Imaging the Topology of Dynamic Brain Connectivity

TL;DR

This paper introduces a novel imaging framework for dynamic brain connectivity that leverages topological data analysis to improve learning and diagnosis of neurological conditions like Alzheimer's.

Contribution

It presents a new topological image representation of evolving brain networks using persistent graph homology and Wasserstein embeddings, enabling effective deep learning applications.

Findings

Achieves clinically meaningful accuracy in early Alzheimer's detection

Provides stable embeddings under resolution changes

Enables transfer learning with limited data

Abstract

Functional brain connectivity changes dynamically over time, making its representation challenging for learning on non-Euclidean data. We present a framework that encodes dynamic functional connectivity as an image representation of evolving network topology. Persistent graph homology summarizes global organization across scales, yielding Wasserstein distance-preserving embeddings stable under resolution changes.
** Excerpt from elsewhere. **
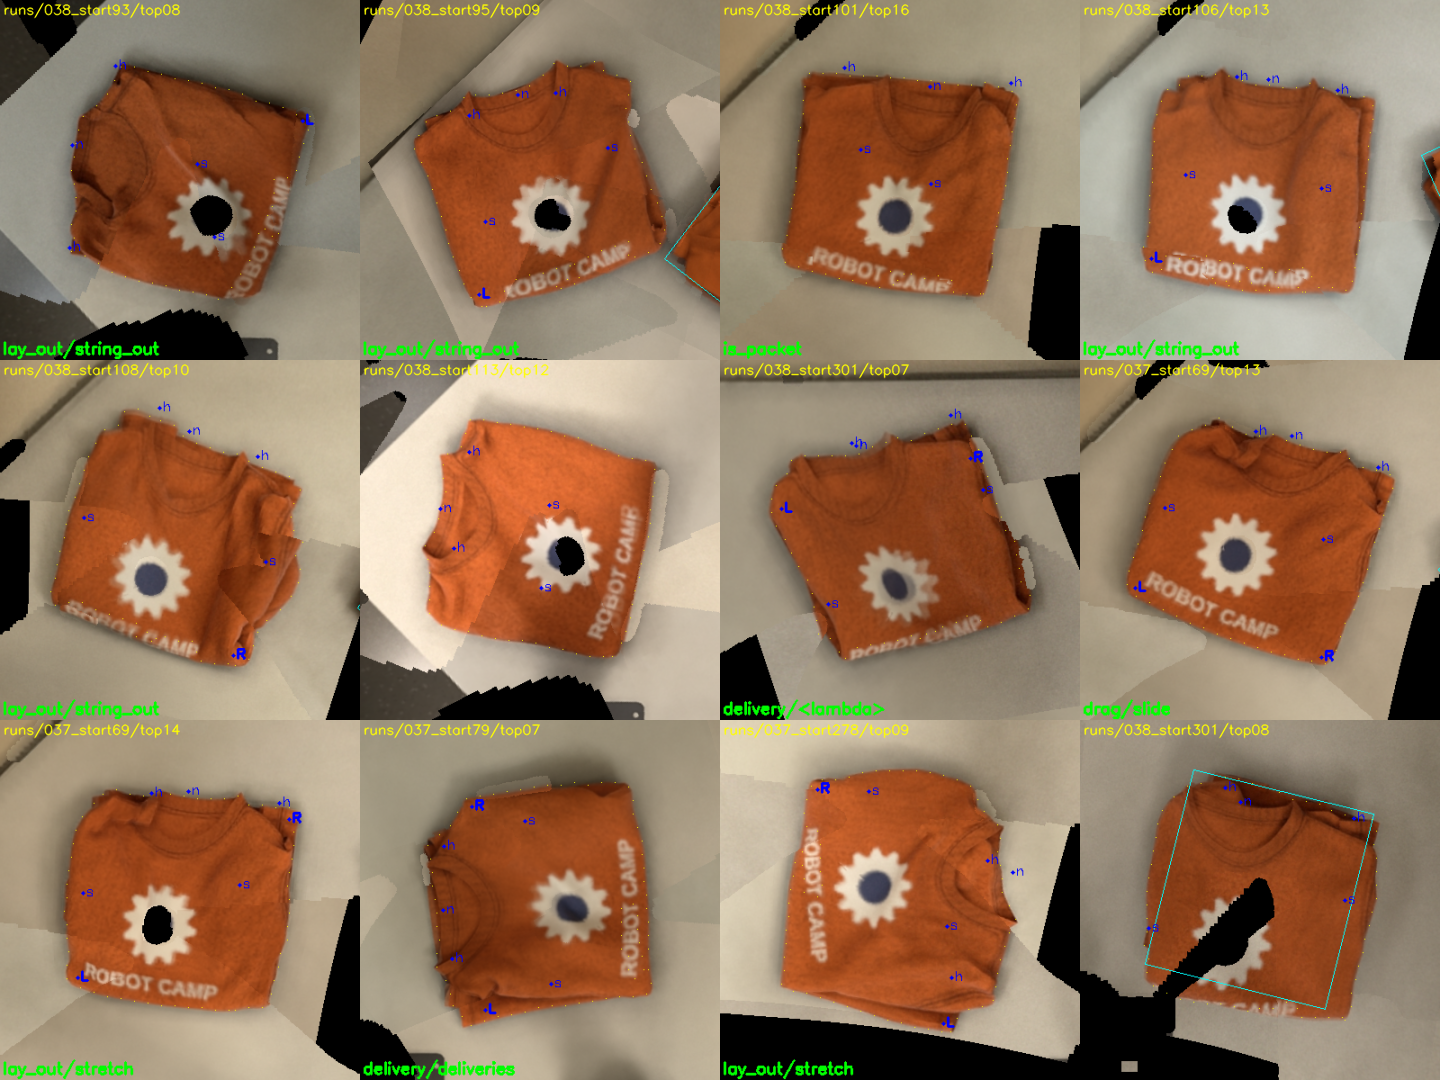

Stacking these embeddings forms a topological image that captures temporal reconfiguration of brain networks. This design enables convolutional architectures and transfer learning from pretrained foundational models to operate effectively under limited and imbalanced data. Applied to early Alzheimer's detection, the approach achieves clinically meaningful accuracy, establishing a principled foundation for imaging dynamic brain topology.